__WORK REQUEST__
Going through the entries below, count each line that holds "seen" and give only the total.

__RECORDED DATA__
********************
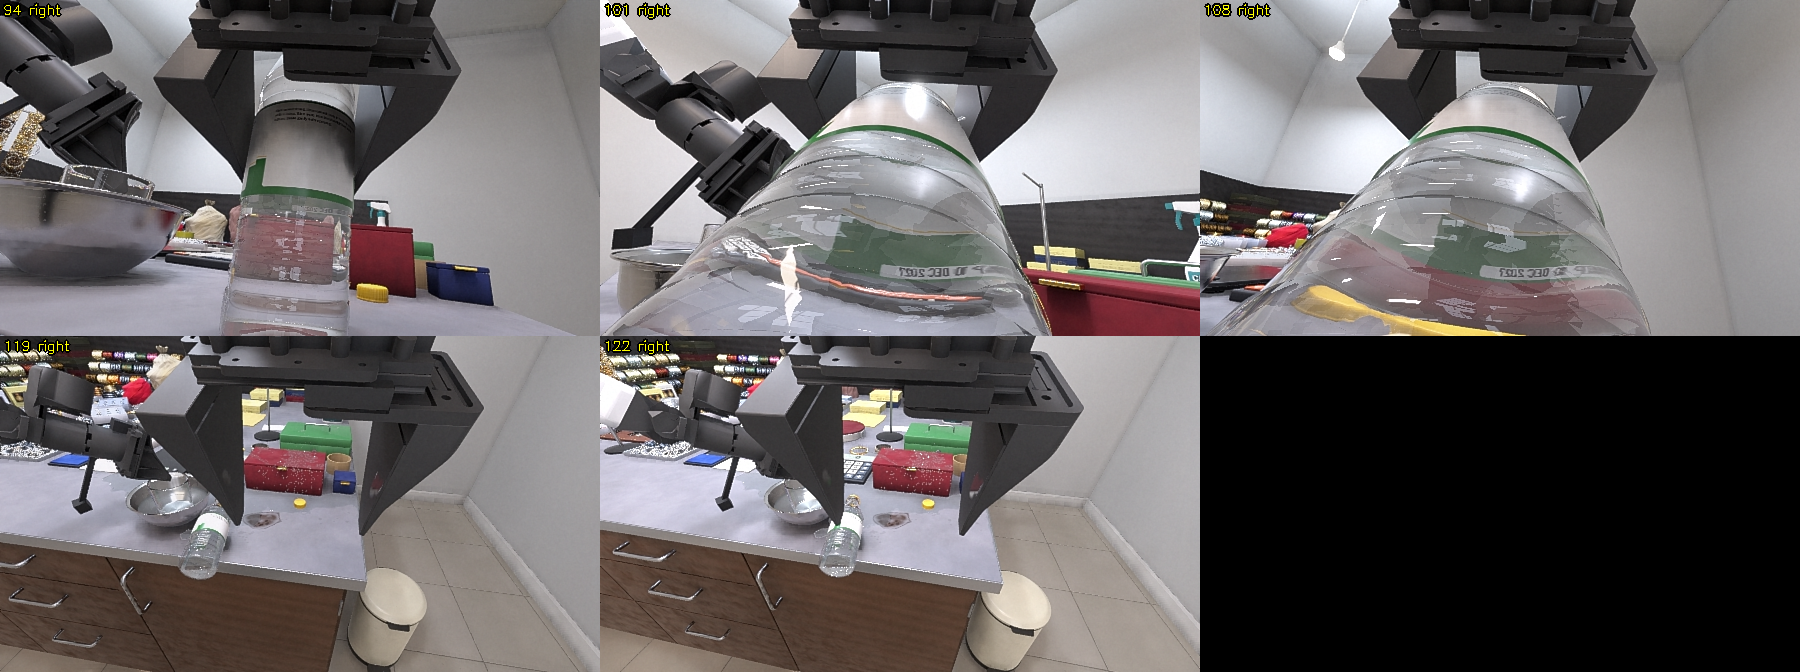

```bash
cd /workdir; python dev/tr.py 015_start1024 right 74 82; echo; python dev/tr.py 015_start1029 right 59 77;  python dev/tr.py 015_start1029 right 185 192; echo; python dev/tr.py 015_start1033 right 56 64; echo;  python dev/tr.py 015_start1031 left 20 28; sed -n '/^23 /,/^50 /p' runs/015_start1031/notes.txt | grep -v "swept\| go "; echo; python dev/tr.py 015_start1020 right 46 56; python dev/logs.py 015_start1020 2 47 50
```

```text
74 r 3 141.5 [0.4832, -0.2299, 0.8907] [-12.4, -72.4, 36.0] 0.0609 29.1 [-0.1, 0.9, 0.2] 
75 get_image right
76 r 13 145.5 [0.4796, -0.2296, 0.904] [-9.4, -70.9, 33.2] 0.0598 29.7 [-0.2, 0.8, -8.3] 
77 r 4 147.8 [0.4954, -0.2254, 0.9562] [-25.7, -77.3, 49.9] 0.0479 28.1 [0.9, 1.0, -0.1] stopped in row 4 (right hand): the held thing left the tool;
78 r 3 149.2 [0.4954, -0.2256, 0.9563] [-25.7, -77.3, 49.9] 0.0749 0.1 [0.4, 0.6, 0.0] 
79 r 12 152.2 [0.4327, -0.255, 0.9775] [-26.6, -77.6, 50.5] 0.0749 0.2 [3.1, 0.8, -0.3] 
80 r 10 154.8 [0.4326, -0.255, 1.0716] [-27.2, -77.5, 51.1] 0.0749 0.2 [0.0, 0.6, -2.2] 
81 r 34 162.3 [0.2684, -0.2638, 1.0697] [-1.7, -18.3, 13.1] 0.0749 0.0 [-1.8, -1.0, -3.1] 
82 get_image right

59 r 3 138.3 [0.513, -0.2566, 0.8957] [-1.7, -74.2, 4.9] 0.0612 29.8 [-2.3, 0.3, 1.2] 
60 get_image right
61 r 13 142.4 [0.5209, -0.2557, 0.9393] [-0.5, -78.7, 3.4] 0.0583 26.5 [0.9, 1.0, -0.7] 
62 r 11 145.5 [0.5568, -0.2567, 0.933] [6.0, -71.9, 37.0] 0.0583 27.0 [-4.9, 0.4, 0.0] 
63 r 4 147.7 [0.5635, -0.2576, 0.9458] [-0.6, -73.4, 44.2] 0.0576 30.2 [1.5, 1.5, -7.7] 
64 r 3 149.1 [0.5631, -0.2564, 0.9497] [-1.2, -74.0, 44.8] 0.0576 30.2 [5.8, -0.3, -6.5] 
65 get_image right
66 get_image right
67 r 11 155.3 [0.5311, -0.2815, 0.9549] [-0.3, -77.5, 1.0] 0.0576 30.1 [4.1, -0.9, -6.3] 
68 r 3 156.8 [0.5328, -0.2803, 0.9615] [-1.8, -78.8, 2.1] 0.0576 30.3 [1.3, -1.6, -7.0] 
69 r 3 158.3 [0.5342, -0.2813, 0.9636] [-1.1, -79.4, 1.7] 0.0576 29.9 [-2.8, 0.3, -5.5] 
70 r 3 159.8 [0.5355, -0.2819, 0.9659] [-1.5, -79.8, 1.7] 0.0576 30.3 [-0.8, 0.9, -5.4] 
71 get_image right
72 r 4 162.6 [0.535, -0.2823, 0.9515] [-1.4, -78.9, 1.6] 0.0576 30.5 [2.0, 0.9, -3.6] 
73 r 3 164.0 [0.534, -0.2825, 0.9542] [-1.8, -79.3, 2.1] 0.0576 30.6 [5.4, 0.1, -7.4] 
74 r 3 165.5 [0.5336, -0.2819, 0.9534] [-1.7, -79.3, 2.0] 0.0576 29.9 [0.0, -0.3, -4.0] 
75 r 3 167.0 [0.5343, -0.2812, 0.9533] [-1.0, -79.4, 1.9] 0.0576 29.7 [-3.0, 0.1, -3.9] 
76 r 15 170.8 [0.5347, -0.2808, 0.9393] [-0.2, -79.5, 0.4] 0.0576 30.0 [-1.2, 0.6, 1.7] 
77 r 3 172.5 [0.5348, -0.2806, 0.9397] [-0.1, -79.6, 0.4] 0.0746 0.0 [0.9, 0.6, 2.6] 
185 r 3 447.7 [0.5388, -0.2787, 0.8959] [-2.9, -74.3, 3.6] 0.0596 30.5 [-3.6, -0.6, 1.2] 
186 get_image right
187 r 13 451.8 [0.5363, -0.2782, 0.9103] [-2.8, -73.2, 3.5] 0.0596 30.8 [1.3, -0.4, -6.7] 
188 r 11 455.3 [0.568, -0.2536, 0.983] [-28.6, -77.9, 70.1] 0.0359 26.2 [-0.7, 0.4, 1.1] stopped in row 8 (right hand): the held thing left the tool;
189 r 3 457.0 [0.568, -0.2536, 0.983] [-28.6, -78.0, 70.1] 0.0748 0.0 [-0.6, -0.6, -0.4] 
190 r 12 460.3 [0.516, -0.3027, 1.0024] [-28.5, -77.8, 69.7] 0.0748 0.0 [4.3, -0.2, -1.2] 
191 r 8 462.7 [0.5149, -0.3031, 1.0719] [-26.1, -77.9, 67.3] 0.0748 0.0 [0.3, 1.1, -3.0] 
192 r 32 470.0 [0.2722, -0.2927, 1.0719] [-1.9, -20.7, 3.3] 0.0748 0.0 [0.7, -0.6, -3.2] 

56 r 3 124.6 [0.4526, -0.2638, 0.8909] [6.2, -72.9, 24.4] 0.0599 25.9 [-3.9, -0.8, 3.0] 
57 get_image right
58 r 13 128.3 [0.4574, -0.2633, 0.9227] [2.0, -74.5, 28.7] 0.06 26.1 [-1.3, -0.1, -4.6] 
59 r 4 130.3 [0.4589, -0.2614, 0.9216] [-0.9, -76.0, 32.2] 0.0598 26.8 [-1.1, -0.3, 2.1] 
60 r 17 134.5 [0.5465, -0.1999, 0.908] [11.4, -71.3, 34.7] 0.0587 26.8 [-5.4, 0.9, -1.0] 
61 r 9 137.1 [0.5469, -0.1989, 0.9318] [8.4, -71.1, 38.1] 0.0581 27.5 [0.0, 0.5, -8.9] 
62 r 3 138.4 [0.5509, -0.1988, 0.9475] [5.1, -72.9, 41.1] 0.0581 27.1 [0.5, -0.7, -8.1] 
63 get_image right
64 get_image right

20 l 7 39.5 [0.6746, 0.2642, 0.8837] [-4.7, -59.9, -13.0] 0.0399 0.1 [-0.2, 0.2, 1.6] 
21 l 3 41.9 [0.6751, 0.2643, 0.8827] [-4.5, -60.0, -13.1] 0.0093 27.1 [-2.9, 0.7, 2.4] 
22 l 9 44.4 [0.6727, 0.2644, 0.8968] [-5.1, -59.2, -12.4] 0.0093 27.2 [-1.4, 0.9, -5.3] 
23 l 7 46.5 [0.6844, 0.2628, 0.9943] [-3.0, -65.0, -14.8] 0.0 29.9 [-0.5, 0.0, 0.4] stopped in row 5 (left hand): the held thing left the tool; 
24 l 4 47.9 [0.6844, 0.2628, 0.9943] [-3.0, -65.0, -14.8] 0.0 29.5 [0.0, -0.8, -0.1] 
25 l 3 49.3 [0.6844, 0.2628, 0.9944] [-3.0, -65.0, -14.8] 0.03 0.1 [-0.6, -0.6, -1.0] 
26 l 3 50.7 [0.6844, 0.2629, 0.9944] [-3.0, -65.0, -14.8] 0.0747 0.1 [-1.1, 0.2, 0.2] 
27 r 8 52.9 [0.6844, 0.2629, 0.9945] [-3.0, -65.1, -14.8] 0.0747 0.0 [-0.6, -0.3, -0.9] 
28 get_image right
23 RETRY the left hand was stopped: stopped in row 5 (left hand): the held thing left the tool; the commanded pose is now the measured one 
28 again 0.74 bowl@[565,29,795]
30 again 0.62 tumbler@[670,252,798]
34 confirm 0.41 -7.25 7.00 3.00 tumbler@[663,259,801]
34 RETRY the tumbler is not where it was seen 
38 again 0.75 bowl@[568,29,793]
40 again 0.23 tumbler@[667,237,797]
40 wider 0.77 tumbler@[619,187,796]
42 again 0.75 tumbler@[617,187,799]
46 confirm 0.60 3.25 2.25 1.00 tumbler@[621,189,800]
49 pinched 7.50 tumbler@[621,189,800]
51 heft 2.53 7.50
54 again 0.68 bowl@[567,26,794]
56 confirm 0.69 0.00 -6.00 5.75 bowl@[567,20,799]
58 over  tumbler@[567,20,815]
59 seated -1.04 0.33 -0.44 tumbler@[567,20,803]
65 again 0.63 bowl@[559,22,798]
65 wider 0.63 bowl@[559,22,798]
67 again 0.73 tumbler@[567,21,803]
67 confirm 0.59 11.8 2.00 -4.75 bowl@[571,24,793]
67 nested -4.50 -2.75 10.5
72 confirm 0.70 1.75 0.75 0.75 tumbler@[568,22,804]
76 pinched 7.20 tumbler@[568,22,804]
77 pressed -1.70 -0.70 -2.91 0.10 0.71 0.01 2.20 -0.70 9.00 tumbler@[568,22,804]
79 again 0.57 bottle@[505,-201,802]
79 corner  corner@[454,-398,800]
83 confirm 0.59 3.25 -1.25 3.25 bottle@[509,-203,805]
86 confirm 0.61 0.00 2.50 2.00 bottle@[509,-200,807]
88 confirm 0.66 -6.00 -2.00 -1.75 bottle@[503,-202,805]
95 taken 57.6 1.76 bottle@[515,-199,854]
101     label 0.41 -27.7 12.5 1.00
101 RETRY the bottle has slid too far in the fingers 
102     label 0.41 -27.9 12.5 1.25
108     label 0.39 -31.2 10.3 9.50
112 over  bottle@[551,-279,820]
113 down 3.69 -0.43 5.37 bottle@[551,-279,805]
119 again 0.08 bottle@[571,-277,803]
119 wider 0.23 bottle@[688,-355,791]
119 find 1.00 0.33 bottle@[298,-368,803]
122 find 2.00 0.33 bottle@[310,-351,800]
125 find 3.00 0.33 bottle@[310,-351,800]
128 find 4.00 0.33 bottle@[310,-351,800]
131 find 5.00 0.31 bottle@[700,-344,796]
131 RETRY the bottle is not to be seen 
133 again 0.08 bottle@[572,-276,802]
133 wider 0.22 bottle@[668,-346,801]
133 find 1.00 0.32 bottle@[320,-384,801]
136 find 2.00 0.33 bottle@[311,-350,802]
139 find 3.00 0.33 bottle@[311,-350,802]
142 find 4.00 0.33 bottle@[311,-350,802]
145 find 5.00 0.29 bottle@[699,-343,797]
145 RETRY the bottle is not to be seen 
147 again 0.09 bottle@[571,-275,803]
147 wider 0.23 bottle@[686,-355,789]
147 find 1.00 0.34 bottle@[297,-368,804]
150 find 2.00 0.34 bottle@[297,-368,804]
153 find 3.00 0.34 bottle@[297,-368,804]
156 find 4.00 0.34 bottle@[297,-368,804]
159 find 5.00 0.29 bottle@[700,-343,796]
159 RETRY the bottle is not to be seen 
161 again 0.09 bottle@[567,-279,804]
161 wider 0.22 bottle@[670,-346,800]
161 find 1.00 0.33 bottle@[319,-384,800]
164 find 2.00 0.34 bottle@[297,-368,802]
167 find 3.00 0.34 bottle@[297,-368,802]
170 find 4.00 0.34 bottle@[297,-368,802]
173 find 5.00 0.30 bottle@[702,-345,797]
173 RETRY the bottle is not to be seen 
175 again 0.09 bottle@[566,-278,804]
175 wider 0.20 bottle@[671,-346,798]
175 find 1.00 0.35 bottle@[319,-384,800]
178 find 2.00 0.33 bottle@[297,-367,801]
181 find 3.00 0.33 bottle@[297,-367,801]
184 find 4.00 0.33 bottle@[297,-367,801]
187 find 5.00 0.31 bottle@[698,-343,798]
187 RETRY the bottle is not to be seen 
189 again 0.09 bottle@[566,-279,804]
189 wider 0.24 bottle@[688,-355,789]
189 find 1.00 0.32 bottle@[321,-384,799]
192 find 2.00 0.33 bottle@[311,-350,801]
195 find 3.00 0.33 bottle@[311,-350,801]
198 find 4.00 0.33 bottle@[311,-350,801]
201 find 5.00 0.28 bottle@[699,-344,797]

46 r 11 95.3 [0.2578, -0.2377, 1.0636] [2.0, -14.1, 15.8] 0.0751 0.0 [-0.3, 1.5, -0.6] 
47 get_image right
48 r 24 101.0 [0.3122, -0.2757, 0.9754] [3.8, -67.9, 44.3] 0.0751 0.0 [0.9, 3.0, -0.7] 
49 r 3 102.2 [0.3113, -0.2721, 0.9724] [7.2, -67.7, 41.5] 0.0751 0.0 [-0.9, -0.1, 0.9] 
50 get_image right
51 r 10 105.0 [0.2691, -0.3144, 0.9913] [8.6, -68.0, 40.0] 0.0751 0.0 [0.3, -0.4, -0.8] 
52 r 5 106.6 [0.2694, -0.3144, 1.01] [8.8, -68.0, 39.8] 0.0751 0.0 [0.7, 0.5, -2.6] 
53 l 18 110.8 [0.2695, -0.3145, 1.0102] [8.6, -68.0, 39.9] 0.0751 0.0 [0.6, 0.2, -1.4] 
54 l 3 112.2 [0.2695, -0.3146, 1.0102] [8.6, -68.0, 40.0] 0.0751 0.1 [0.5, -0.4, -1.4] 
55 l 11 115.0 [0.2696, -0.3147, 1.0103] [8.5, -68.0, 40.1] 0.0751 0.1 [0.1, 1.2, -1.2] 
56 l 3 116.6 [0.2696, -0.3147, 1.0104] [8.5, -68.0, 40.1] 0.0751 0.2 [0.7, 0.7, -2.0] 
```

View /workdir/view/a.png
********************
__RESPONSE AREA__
6